Na visão individual, o espaço público é simplesmente uma tela gigante, na qual, as aflições privadas são projectadas continuamente. Portanto, os indivíduos regressam das andanças quotidianas ao meio público tranquilizados de que o modo solitário em que levam a vida é similar ao dos outros. Consequentemente, o poder anda distante da rua e do mercado, longe do possível alcance do controle dos cidadãos, para a extraterritorialidade das redes electrónicas. Isto acontece porque a sua forma de existência é a invisibilidade.
Perante esta realidade, os locais públicos deixam de desempenhar sua antiga função de lugar de encontro e diálogo sobre problemas privados e questões públicas. De facto, não há indivíduos autónomos sem uma sociedade autónoma, e a autonomia da sociedade requer uma auto-constituição deliberada e perpétua, algo que só pode ser uma realização compartilhada de seus membros.
O facto acima é o que hoje se nota diante da teoria crítica social. Ela se reduz a unir novamente o que a combinação da individualização formal e o divórcio entre o poder e a política partiram em pedaços.
A crítica da política-vida
A nova preocupação de galvanizar a emancipação continua à espera de ser ocupada pela teoria crítica. Esta visão surge da interacção entre a individualidade de jure e de facto.

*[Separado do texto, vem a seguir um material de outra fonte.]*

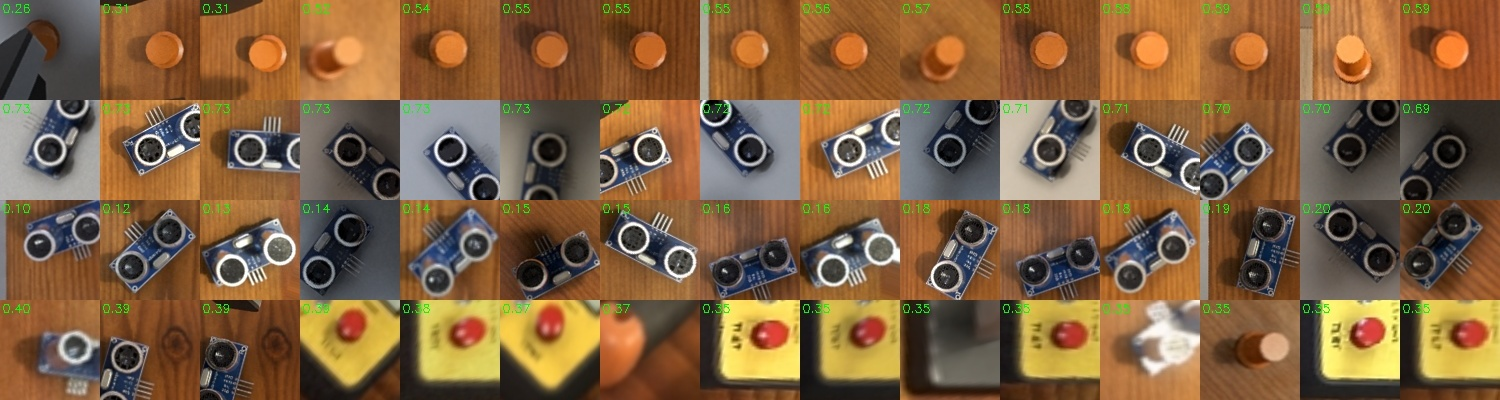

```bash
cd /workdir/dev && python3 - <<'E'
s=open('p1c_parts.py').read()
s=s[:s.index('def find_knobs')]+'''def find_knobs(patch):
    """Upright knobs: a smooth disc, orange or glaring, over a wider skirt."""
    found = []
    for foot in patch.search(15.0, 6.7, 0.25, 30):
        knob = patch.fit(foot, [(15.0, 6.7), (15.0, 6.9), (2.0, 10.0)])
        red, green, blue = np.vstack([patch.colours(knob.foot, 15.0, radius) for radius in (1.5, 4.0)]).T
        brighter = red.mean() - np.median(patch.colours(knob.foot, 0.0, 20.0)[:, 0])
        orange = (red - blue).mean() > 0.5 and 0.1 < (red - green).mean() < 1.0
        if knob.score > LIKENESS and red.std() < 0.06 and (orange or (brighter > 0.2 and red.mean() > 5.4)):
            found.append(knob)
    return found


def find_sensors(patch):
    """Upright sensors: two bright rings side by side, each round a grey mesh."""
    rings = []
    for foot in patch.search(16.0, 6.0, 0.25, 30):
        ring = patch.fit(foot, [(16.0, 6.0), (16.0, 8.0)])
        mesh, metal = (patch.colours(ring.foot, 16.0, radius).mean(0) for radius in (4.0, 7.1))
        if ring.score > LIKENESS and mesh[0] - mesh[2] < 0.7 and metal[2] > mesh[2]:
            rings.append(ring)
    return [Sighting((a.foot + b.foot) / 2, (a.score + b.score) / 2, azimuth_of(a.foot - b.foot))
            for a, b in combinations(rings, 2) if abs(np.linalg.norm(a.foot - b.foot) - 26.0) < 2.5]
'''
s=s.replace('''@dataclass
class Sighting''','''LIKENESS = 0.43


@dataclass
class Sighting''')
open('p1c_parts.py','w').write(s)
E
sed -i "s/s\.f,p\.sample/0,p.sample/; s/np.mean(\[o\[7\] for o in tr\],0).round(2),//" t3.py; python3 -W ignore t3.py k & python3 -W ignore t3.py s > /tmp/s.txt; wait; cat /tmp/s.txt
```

As tarefas que o homem carrega hoje em dia são iguais ao que era desde o começo dos tempos modernos: auto-constituir a vida individual e tecer e manter as redes de laços com outros indivíduos em processo de auto-constituição. A vida do agente liberto é composta por antinomias difíceis de avaliar e de resolver. Portanto, surgiu um traço anarquista em toda a teorização crítica. Por exemplo, via-se o inimigo apenas no lado do poder, e o mesmo inimigo era acusado de todos os retrocessos e frustrações sofridas pela liberdade. Esperava-se que o perigo viesse e os golpes fossem desferidos do lado público, em prontidão para invadir e colonizar o privado. Mas, ínfima atenção foi dada à perspectiva da colonização da esfera pública pela privada. Contudo, essa possibilidade subestimada se tornou hoje o principal obstáculo à liberdade.
É conveniente destacar que, o poder político implica uma liberdade individual incompleta, mas a sua abolição prenuncia a impotência prática da liberdade legalmente vitoriosa. O poder político, na verdade, foi enfraquecido pela enorme potência opressiva. Além disso, perdeu boa parte de sua potência.
Sendo assim, a verdadeira emancipação exige mais da esfera pública e do poder público. No momento em que a política pública descarta as suas funções e a política-vida assume, os problemas enfrentados pelos indivíduos em seus esforços para se tornarem indivíduos que de facto passam a ser não-cumulativos, destituindo assim a esfera pública de todo fenómeno que não seja a do lugar em que as aflições individuais são confessadas e expostas publicamente. Portanto, essa tarefa coloca a teoria crítica defronte de um novo alvo. Contudo, a busca de uma vida em comum alternativa deve começar pelo exame das alternativas de política-vida.